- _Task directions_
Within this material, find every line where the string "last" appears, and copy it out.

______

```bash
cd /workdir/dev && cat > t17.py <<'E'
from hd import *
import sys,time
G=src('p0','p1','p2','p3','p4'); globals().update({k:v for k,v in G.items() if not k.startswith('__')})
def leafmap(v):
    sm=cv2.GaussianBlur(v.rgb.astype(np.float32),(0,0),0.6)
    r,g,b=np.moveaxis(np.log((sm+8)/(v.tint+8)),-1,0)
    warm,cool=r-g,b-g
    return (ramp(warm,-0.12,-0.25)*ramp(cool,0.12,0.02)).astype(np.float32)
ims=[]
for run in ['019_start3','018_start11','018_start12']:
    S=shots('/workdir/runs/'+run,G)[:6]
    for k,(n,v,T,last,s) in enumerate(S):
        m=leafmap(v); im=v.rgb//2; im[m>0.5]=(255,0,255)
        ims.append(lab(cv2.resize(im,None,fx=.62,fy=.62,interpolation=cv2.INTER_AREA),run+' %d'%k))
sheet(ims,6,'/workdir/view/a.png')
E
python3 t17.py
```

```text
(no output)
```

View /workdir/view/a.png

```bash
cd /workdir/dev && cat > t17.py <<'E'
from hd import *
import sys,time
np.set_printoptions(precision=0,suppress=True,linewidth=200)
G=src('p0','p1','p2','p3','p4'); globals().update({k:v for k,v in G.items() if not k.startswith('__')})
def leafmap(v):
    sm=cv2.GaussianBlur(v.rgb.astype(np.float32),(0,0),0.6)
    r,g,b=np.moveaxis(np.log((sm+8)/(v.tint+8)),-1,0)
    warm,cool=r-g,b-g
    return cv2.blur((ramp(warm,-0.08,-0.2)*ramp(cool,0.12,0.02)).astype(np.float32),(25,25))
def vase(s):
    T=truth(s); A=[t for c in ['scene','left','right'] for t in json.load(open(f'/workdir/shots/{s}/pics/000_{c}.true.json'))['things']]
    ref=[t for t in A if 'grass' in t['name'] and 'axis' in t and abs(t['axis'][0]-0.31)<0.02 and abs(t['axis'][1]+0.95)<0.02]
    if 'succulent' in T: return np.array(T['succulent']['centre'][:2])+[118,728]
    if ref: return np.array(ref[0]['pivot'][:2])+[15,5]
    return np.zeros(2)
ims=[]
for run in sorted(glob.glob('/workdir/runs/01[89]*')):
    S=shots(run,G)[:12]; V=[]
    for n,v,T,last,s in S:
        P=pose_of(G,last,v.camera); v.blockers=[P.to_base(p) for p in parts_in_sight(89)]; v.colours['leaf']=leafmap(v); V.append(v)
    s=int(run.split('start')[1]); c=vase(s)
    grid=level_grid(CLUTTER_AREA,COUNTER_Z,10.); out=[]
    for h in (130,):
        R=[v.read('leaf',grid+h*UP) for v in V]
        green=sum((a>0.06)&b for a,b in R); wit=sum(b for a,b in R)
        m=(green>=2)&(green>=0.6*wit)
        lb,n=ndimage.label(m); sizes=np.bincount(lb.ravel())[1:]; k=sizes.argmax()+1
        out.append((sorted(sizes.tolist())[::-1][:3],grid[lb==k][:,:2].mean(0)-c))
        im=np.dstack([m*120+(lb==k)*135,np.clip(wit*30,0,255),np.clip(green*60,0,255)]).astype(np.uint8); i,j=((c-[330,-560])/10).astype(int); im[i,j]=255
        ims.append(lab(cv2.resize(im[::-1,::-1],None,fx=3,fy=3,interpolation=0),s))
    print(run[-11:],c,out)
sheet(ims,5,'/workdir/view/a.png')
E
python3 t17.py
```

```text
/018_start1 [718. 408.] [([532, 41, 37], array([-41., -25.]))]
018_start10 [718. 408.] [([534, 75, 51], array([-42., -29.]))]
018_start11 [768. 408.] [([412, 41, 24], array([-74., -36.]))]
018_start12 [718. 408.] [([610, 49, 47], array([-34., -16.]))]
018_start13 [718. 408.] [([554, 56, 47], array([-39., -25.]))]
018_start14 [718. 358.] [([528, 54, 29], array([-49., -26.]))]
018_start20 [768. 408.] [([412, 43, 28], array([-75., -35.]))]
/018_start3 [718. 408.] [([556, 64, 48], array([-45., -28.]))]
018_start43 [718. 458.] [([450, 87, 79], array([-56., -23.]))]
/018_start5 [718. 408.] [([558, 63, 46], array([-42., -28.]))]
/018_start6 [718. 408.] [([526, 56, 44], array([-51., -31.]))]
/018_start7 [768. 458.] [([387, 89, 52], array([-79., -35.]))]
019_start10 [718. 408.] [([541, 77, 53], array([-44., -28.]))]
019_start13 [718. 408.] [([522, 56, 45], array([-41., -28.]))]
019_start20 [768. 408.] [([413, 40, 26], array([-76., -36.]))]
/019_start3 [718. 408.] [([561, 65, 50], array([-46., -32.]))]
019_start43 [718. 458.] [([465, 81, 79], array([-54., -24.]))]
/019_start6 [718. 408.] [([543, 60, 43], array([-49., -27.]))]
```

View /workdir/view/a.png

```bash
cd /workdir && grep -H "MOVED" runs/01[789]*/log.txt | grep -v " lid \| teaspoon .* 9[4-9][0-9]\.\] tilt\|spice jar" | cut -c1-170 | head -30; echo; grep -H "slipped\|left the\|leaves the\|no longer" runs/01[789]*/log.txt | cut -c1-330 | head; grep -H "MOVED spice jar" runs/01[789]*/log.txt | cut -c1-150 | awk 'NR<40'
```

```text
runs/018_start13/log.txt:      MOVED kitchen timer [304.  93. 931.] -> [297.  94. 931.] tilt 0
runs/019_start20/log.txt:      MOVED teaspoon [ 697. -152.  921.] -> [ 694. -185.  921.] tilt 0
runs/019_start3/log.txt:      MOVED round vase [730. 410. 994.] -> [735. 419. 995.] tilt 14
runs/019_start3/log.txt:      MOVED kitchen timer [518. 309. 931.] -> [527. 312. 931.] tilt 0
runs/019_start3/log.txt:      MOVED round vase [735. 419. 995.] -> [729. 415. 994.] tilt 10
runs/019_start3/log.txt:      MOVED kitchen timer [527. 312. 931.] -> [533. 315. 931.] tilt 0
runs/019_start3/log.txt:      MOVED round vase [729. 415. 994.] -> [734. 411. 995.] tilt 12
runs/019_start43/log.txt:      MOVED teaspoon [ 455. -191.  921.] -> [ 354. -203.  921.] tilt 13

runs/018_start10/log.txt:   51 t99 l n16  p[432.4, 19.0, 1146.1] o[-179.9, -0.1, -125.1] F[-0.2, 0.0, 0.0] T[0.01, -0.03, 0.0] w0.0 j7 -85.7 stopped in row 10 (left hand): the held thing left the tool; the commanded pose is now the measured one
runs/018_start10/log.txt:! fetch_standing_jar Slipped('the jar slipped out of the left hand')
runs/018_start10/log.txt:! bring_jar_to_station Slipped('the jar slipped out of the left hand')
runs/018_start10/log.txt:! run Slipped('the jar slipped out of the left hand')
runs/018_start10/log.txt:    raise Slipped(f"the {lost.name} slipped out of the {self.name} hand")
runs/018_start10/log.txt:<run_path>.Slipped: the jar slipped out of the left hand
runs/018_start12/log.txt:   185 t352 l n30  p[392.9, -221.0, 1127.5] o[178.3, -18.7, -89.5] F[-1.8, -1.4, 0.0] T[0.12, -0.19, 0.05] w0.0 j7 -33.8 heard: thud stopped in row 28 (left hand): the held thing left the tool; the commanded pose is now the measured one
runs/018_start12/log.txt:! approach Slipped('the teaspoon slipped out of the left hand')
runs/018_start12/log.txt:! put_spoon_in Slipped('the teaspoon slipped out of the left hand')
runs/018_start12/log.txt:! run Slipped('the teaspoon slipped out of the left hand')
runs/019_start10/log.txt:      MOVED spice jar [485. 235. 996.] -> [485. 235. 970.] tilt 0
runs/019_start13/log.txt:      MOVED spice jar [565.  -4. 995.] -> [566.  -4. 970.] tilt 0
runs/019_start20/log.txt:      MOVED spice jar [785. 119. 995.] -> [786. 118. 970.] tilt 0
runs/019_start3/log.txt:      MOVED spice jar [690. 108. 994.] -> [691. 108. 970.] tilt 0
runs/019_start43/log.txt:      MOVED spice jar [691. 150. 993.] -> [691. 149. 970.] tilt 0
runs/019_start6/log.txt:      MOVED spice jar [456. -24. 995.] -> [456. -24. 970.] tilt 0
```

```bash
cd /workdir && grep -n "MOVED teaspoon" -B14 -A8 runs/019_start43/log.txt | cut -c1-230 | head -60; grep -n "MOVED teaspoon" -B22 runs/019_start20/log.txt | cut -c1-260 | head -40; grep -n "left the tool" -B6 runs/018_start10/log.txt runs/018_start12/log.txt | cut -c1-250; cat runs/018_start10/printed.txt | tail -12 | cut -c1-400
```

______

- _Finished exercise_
    for k,(n,v,T,last,s) in enumerate(S):
    for n,v,T,last,s in S:
        P=pose_of(G,last,v.camera); v.blockers=[P.to_base(p) for p in parts_in_sight(89)]; v.colours['leaf']=leafmap(v); V.append(v)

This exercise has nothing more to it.